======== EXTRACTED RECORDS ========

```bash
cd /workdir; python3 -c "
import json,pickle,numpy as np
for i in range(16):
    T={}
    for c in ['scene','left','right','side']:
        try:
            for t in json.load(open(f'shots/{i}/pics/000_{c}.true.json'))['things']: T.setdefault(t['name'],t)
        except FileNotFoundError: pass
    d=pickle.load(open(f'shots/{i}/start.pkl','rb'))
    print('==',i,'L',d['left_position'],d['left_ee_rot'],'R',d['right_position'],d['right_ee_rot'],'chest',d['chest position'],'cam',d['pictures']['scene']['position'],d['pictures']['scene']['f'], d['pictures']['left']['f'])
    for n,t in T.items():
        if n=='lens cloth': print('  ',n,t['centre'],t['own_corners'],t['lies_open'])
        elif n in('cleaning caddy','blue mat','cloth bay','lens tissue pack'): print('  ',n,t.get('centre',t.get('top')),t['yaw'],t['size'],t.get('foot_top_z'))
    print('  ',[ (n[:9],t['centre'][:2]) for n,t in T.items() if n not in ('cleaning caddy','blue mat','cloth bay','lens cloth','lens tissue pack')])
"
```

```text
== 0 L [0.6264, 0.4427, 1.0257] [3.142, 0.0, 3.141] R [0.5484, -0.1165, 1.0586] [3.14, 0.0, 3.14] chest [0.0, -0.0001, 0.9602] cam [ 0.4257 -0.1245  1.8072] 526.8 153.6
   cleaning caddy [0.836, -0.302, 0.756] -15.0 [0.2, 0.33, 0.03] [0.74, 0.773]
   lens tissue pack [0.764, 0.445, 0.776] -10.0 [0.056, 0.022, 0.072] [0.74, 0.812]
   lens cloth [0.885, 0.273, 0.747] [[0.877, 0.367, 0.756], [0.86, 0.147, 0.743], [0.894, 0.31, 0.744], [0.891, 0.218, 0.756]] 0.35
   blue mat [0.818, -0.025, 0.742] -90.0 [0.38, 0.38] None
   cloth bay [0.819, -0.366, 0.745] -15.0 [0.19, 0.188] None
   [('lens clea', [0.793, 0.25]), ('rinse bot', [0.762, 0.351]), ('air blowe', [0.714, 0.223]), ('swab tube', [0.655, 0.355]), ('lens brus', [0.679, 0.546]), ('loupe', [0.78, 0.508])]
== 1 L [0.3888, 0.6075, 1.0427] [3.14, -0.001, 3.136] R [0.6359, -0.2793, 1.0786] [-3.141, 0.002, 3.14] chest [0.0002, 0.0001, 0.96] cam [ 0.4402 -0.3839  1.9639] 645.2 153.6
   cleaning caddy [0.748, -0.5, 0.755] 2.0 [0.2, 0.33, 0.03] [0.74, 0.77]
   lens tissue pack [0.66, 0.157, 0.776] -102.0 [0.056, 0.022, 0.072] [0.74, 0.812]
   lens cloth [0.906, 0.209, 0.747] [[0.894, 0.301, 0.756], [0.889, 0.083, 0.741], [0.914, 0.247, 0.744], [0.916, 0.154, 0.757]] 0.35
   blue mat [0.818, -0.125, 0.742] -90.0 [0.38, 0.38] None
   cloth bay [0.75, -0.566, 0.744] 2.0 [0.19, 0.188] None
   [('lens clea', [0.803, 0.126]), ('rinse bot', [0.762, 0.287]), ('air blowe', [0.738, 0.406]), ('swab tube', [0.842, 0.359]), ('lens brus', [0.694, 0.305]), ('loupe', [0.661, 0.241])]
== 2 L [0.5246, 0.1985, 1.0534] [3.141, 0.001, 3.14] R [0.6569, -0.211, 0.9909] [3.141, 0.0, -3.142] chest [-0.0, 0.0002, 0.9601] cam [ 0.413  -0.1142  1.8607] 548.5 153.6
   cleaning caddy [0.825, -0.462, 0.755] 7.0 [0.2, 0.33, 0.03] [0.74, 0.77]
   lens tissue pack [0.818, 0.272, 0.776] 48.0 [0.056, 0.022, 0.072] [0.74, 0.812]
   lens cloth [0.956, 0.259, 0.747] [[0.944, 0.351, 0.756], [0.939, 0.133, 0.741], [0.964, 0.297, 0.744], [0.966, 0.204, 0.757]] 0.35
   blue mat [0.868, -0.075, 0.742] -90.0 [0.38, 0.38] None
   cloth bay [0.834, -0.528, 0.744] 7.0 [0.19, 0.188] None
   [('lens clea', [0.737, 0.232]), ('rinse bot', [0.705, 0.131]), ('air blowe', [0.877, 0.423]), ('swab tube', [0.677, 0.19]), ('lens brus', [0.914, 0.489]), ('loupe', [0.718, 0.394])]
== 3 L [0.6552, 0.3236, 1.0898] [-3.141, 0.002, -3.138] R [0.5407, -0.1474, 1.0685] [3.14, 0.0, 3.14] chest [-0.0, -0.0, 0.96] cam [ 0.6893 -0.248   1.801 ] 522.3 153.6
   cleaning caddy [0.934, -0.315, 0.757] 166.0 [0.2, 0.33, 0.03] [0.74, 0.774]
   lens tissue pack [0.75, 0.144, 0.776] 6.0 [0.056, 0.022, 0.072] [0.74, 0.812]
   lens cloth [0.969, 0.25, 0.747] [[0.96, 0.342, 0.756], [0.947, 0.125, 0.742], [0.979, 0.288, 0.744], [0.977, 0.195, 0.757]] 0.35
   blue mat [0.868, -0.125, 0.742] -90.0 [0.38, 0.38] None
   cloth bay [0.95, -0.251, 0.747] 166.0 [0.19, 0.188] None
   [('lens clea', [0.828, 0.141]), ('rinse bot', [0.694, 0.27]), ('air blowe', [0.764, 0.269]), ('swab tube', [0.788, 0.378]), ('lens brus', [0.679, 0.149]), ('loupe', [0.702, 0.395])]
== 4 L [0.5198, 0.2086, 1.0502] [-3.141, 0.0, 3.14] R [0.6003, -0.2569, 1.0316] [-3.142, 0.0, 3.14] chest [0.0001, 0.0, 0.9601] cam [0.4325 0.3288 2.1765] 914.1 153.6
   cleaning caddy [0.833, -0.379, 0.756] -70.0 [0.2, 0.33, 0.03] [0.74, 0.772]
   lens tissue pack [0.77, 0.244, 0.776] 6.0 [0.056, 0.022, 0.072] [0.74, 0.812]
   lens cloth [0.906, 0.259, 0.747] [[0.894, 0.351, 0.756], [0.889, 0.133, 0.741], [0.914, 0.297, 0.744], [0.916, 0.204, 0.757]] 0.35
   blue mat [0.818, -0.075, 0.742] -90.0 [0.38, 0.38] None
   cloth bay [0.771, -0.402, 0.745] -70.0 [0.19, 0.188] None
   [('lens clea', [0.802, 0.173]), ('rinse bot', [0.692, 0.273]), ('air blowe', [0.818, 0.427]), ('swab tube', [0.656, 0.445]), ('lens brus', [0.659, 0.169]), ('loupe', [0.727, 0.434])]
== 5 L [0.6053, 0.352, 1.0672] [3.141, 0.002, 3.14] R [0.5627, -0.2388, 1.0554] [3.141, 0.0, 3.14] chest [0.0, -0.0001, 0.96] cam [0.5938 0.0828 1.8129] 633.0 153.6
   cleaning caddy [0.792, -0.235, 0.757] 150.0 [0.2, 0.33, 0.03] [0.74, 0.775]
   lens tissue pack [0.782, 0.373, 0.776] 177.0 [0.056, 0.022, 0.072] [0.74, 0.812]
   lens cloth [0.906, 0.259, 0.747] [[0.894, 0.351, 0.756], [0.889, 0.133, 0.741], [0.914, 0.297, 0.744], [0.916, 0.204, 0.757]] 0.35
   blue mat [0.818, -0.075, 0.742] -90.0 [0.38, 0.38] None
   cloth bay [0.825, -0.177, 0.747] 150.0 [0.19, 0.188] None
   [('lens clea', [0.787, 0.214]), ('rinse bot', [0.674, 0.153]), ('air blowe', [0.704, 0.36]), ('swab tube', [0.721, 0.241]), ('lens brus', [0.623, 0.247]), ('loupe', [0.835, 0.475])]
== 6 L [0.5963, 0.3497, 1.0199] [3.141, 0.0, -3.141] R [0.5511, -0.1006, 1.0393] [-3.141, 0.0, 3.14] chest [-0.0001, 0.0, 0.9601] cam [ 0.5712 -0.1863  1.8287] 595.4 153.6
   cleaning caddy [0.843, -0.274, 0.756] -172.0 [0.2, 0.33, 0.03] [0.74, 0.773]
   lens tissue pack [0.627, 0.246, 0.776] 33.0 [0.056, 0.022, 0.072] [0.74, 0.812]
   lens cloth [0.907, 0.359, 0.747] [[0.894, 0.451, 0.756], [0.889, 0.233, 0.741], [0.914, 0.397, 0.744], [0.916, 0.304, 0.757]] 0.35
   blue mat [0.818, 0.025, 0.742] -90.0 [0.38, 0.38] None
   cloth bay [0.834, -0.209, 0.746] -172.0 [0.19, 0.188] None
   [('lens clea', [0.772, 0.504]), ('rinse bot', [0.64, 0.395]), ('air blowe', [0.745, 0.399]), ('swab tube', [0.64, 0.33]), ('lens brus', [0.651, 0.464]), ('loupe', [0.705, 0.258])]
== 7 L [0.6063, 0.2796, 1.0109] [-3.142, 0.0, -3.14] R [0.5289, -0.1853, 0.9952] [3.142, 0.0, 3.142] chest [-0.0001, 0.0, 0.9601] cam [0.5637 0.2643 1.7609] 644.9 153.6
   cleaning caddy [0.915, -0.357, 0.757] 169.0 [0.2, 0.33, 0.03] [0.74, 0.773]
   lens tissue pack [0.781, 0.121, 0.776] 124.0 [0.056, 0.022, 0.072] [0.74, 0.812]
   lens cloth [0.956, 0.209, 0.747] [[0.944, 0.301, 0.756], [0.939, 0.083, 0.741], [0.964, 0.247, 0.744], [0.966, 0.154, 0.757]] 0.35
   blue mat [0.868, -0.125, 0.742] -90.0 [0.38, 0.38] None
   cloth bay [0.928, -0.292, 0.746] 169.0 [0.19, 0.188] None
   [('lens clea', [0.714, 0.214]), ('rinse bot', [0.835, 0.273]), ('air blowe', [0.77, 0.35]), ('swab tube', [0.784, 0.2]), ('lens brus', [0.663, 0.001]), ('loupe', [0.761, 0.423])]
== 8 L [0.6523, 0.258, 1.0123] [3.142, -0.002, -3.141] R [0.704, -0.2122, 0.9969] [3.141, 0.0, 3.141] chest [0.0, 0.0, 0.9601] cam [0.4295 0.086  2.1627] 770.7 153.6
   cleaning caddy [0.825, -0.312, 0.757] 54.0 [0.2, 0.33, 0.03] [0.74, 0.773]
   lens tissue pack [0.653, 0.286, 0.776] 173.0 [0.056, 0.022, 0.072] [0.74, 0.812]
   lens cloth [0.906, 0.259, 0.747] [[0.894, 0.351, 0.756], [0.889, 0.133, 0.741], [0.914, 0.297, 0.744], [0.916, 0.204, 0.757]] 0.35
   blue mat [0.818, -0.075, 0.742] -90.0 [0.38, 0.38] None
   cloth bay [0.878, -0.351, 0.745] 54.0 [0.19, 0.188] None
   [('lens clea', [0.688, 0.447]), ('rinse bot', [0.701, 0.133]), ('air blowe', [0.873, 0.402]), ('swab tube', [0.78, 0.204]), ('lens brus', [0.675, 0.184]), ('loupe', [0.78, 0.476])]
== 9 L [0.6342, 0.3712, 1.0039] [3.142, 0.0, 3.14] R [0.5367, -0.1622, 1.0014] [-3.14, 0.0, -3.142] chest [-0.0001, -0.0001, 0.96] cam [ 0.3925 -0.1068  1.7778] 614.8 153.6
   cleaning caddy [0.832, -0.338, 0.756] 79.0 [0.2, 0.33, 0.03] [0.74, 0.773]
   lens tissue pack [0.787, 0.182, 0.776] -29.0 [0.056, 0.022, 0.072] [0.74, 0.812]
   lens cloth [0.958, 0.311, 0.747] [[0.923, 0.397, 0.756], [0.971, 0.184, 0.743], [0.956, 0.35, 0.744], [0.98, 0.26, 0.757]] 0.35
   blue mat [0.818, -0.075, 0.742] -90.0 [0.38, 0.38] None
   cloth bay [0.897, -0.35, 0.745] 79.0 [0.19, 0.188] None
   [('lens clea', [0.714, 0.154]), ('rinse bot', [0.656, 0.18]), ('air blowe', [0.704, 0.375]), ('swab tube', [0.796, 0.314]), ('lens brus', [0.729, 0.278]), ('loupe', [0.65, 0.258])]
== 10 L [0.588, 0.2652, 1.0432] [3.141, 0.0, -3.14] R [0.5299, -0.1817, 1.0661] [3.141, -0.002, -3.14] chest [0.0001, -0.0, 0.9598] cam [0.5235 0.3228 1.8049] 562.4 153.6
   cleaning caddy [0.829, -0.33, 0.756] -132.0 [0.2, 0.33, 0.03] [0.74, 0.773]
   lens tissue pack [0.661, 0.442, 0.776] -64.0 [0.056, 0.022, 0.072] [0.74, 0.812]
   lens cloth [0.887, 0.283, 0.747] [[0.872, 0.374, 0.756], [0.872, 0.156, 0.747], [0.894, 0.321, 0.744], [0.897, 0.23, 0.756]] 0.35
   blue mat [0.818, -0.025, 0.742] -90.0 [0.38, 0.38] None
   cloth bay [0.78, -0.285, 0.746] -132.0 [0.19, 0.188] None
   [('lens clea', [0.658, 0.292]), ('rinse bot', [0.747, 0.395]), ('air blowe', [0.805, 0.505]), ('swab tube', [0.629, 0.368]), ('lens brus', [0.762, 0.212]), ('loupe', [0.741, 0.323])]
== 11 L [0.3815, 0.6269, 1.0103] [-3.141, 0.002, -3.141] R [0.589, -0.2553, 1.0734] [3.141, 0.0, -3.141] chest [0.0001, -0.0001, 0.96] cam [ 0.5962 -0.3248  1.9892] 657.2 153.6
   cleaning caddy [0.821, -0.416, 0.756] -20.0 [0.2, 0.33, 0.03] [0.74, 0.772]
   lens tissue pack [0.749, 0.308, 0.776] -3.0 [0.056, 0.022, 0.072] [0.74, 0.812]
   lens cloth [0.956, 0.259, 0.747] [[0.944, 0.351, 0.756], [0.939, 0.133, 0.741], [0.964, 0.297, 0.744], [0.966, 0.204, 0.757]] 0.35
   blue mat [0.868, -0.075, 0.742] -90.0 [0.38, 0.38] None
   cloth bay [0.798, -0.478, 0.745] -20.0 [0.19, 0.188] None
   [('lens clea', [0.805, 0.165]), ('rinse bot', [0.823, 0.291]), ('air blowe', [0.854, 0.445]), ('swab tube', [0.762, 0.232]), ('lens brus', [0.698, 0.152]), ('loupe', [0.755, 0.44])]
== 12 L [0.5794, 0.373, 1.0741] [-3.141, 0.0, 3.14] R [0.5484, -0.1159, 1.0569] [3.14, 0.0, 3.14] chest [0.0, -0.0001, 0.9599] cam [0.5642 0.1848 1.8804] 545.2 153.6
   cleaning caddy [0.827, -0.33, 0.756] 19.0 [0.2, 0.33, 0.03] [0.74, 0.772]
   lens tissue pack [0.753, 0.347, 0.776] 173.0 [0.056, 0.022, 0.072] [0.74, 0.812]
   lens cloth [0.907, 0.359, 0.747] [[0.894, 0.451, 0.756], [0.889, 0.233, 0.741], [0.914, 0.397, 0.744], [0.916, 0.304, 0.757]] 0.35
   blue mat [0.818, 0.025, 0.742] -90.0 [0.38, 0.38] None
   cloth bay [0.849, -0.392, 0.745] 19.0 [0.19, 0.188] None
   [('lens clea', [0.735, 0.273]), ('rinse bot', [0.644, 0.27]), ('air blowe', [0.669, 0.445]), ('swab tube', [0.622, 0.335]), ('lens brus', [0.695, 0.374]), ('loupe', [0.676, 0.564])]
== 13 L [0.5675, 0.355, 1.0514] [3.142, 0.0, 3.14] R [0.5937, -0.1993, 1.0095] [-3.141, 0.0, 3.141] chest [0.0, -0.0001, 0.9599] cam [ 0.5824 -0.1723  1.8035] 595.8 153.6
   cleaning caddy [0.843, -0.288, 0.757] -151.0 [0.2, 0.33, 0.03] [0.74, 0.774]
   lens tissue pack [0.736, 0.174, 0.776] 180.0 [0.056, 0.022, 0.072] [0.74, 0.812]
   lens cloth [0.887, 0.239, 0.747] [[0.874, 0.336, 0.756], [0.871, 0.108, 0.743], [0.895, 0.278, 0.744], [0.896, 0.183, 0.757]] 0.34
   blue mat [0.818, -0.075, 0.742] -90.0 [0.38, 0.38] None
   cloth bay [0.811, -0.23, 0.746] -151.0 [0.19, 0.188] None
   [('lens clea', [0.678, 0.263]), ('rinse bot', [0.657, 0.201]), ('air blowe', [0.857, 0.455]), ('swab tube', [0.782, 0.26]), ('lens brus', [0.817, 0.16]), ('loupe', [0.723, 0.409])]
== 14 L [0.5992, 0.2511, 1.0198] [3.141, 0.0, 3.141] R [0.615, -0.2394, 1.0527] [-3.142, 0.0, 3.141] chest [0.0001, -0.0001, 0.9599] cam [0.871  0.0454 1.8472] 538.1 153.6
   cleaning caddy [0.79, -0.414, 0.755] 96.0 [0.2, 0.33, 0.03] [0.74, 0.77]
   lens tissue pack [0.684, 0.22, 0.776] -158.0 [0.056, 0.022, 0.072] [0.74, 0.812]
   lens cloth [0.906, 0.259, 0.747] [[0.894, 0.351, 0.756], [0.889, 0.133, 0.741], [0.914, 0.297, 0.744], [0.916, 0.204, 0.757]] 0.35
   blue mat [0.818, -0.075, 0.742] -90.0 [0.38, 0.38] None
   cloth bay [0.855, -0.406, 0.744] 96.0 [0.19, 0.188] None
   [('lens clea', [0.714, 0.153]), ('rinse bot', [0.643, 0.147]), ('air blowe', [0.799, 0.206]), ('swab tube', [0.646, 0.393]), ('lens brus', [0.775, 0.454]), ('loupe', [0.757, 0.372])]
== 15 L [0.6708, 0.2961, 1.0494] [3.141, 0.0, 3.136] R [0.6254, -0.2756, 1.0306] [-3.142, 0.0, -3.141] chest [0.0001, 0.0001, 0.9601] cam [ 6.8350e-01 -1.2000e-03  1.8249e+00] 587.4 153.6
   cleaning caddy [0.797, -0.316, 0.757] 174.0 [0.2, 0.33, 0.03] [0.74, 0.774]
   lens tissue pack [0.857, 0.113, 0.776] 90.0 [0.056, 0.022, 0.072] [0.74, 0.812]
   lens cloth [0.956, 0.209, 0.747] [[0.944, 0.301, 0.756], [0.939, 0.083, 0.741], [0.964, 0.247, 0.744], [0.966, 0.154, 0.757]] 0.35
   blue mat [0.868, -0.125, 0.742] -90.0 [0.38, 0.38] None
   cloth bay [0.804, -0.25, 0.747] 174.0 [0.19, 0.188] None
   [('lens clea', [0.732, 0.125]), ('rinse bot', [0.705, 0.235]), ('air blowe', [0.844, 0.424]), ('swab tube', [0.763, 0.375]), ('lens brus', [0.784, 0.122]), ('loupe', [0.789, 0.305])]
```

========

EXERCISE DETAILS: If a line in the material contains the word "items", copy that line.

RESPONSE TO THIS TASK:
    for n,t in T.items():
    print('  ',[ (n[:9],t['centre'][:2]) for n,t in T.items() if n not in ('cleaning caddy','blue mat','cloth bay','lens cloth','lens tissue pack')])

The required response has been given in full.